Between the false and true vocal cords, there is a little gap where the mucosa protrudes outward, forming the laryngeal ventricle (figure 24). Sometimes it continues upwards between the quadrangular membrane and thyroid cartilage (paralaryngeal space), forming the laryngeal saccule. When it dilates, it forms a laryngocele (internal or simple), which can even herniate through the thyrohyoid membrane (external laryngocele) (figure 25).
GLOTTIS:
The glottis is comprised of the superior surface of the vocal folds to 1 cm below this point.
Its lateral walls are formed by the superior part of the conus elasticus (cricovocal membrane), a cone-shaped membrane with its base attached to the cricoid ring and the superior rim forming the vocal ligament, which runs from the posterior aspect of the thyroid prominence to the vocal process of the arytenoid (figures 1 and 27-28). The vocalis muscle surrounds the vocal ligament and the mucosa recovers it, conforming the vocal fold (true vocal cord).
The anterior commissure represents the anterior point of junction of the vocal folds. At this point also joints the thyroepiglottic ligament, forming the Broyle ligament (figure 28). The inner perichondrium is absent at the site at which Broyle ligament inserts into the thyroid cartilage, which makes the cartilage vulnerable to cancer invasion.
Posteriorly, the space between the arytenoid cartilages is called posterior commissure (figures 22, 24 and 26). It contains interarytenoid muscles (oblique and transverse arytenoid muscles) and closes the glottis during phonation.

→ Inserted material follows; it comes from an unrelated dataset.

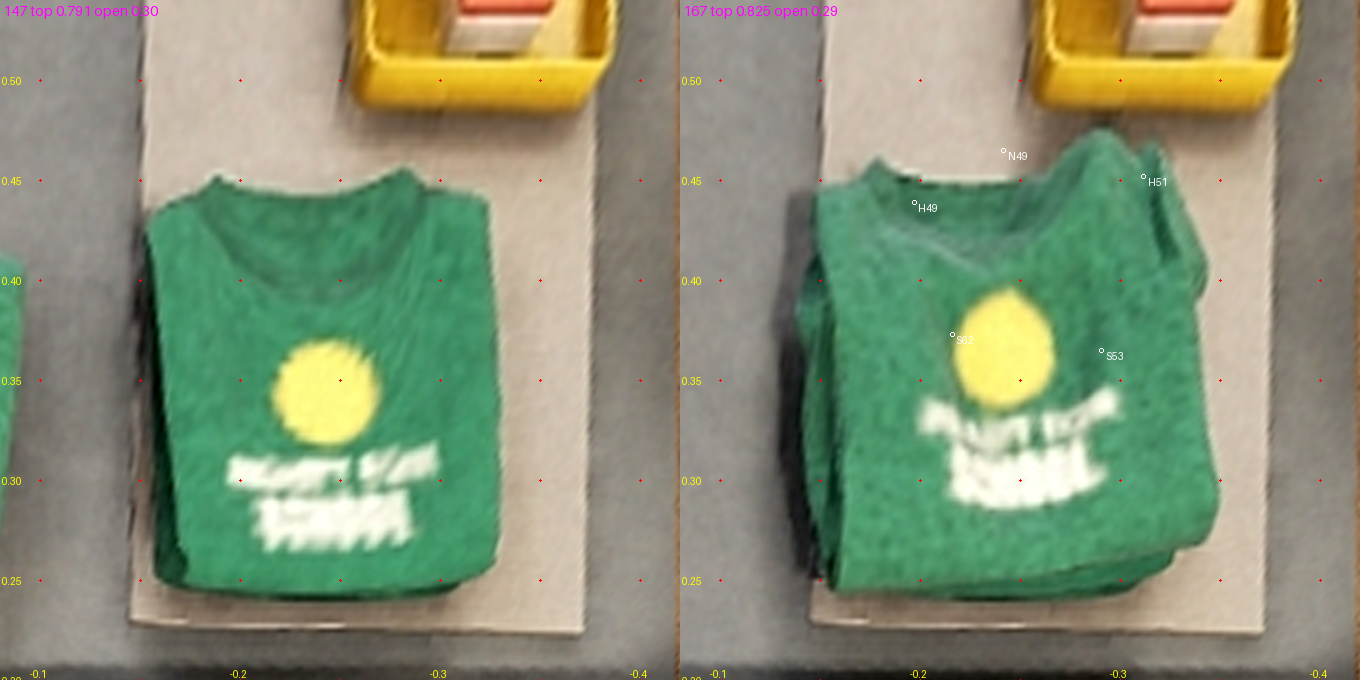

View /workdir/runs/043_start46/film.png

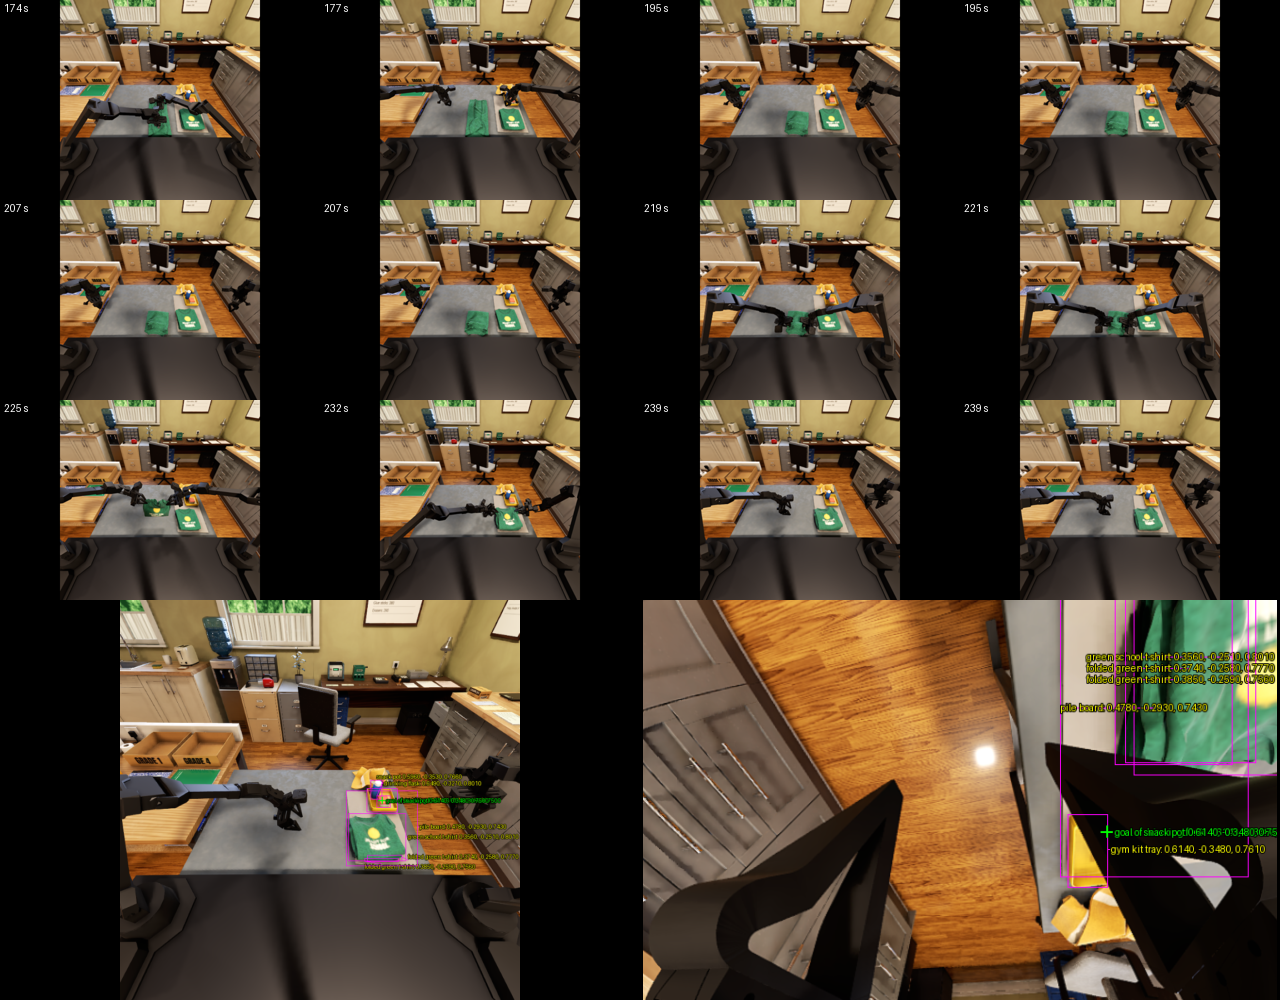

The fat-filled space comprised between the internal aspect of the thyroid cartilage and the conus elasticus is the paraglottic space (figures 24 and 26).
SUBGLOTTIS:
The superior margin of the subglottis is a histological transition from the vocal cord squamous epithelium to the subglottic respiratory epithelium. Clinically, it is defined to be 1 cm below the joint of the laryngeal ventricle and the superior surface of the true vocal cord (some authors define it as 5 mm below the free margin of the true vocal cord).
Its diameter enlarges as the conus elasticus progress caudally (figure 24). Inferiorly it is bounded by the inferior margin of the cricoid cartilage.
The paraglottic space is still present at the subglottis level, located between the conus elasticus and the thyrocricoid membrane and cricoid cartilage until they joint inferiorly.